Hands that held a giant, double-edged axe. Its blade glinted wickedly sharp in the sunlight.
All the goblins except for the sleeping Bolbo gawked at the granny as she strode leisurely off a ways to a broad tract of willow trees growing by the river. When she came to them, she set down the axe and planted her hands on her hips.
At this point, Tryle had taken up the spyglass from where Jrunta had left it on the ground.
Through the scope, he watched as the granny sized up the trees for a minute, rolling up her billowy sleeves to reveal thick, knotted arms more suited to those of a lumberjack’s than some random granny. With practiced ease, she hefted the axe and swung it a wide, horizontal arc, cutting straight through five of the trees at once.
The top halves toppled over in a shower of falling poles, but the granny kept swishing away, chopping multiple trees down with each strike. Pretty soon, all that was left was a scattered grid of disembodied trunks. She pulled the trailing branches out of the water and bundled them up on the side of the river. She put the axe on top of the stack.

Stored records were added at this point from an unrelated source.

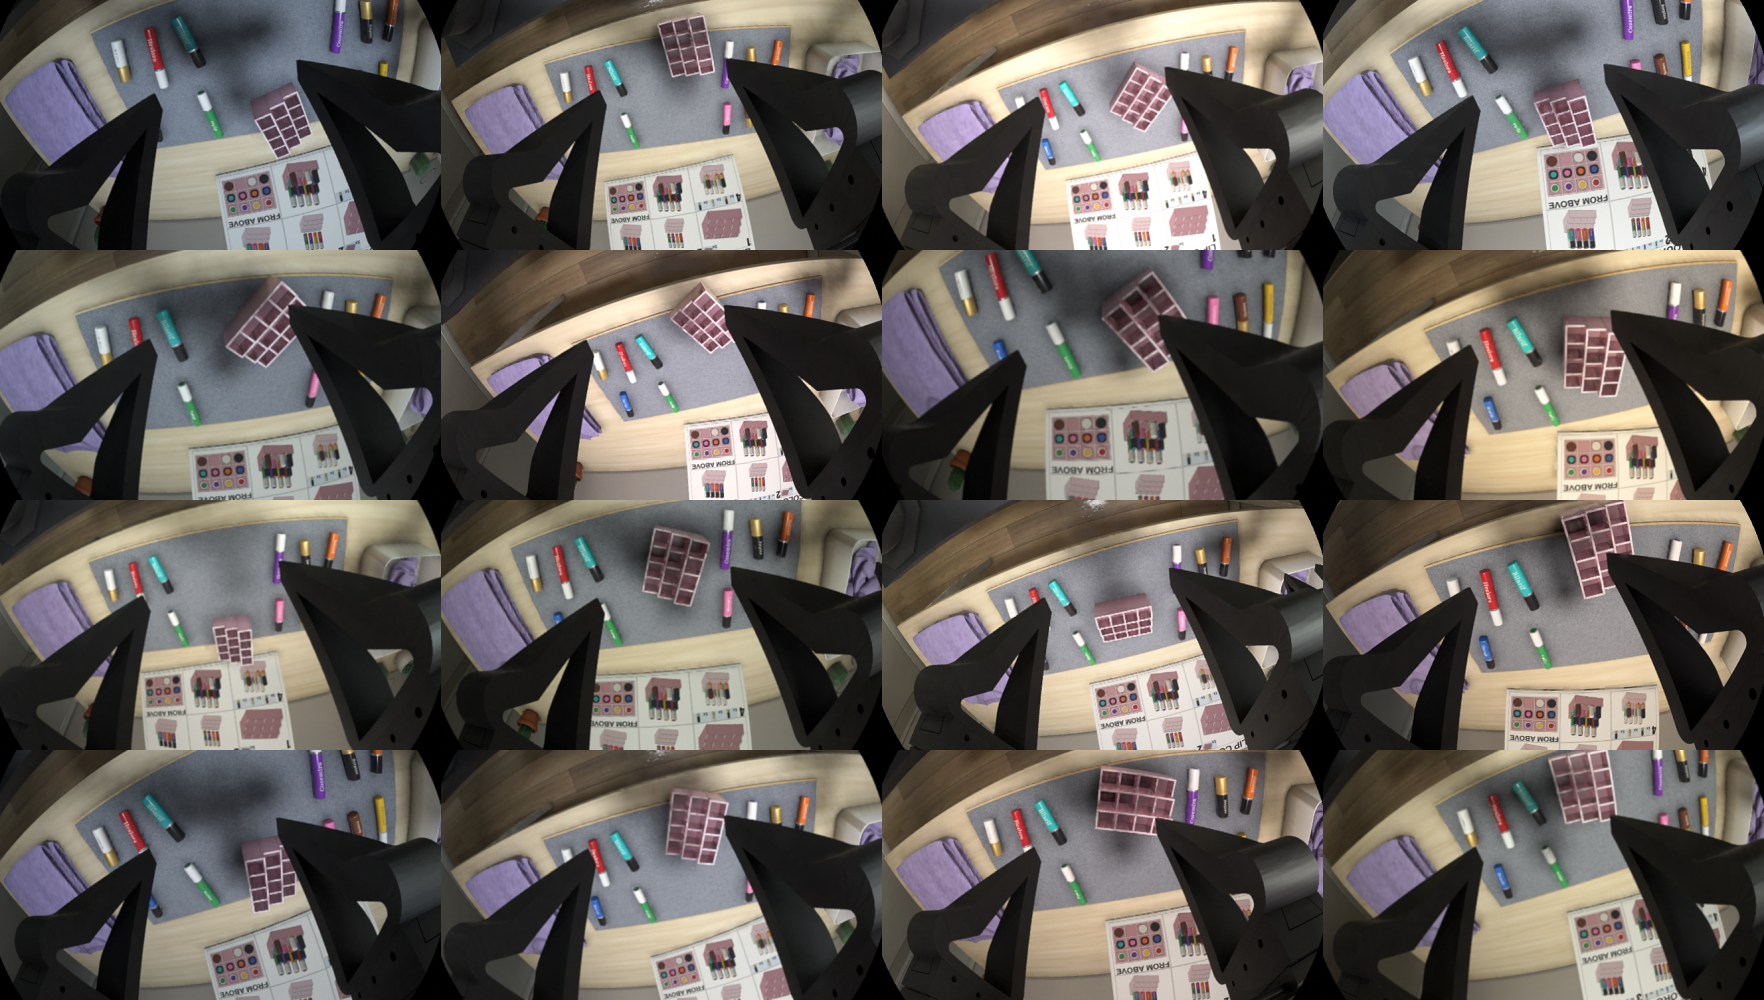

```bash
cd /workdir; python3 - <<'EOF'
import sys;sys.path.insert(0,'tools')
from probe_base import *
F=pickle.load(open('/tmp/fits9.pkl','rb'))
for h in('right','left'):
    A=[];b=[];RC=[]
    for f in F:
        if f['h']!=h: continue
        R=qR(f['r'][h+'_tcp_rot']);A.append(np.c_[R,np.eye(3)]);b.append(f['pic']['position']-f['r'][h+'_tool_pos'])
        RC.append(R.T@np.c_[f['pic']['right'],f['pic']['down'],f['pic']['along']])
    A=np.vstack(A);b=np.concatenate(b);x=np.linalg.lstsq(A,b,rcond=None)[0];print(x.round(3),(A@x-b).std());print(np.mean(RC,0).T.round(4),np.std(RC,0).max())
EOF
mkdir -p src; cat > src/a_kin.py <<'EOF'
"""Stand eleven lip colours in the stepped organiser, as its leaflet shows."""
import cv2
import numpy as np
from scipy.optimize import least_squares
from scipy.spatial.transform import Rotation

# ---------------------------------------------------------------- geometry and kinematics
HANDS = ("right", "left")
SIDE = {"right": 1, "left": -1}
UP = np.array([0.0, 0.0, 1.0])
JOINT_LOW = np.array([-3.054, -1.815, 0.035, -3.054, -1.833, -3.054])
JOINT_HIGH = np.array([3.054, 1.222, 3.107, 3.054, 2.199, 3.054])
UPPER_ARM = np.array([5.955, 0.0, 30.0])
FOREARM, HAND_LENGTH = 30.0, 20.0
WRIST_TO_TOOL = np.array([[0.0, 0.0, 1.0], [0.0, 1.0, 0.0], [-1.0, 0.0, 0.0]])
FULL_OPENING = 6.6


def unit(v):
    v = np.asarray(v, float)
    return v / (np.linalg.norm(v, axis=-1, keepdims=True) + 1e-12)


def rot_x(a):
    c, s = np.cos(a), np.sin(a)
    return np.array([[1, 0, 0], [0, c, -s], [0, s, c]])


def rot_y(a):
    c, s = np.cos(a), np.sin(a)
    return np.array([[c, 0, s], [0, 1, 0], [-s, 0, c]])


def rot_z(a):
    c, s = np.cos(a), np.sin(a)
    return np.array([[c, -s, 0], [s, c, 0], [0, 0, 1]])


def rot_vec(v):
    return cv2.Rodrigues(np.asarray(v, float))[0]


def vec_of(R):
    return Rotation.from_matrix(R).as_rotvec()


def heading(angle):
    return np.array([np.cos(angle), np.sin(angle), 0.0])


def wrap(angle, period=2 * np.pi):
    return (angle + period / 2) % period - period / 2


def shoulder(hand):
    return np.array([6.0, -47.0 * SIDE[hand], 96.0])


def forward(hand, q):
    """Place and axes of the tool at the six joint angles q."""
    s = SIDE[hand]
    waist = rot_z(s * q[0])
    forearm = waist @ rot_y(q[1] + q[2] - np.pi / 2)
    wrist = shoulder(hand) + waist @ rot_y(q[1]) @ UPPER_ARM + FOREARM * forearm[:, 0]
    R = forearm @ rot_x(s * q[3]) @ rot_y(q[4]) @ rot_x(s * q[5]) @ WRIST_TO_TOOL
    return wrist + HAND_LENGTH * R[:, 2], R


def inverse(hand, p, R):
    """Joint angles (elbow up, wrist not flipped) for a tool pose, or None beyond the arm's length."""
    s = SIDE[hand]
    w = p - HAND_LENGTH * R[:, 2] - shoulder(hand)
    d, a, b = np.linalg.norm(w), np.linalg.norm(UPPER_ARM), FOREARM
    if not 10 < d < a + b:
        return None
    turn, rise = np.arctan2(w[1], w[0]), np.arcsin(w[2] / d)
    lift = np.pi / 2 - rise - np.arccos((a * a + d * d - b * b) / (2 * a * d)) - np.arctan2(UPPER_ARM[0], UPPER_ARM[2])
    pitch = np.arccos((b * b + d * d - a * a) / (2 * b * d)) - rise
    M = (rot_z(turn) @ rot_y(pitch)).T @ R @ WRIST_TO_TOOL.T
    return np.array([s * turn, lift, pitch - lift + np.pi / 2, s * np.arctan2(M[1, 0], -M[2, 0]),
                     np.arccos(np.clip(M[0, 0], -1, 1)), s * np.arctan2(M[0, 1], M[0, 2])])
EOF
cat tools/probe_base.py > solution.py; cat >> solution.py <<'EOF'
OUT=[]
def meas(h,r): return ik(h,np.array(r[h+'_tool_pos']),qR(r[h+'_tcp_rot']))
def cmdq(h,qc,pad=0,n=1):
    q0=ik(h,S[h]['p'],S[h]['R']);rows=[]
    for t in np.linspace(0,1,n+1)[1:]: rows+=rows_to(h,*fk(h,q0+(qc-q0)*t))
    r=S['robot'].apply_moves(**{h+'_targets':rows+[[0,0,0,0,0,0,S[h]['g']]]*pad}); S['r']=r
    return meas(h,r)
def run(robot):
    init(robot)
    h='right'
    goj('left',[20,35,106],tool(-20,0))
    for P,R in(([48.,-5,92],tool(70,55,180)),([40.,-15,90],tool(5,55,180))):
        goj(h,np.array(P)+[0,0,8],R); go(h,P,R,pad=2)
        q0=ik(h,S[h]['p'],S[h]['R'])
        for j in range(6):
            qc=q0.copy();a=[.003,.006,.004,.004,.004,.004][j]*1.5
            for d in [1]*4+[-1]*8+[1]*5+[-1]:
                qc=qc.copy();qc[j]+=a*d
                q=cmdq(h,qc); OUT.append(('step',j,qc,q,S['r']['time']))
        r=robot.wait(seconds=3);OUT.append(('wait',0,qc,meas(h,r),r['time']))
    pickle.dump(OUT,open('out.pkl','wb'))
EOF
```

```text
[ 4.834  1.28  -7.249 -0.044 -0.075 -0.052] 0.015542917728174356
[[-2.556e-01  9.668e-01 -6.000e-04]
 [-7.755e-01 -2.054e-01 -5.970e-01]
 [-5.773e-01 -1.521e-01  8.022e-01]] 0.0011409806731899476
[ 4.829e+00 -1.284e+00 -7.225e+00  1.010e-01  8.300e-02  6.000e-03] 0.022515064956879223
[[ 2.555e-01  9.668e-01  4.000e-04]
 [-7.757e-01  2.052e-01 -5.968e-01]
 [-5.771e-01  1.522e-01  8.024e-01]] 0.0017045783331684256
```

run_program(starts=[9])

Then, she walked over to one of the stumps, gripped it by the sides with her veined, brawny hands, and ripped it straight out the earth, sending clods of dirt flying into the air. Tryle’s mouth dropped open as he watched the granny toss the stump, roots and all, next to the pile of willow branches. She didn’t stop there, uprooting every one of the stumps until the entire copse of willow trees had been reduced to plots of bare, overturned earth.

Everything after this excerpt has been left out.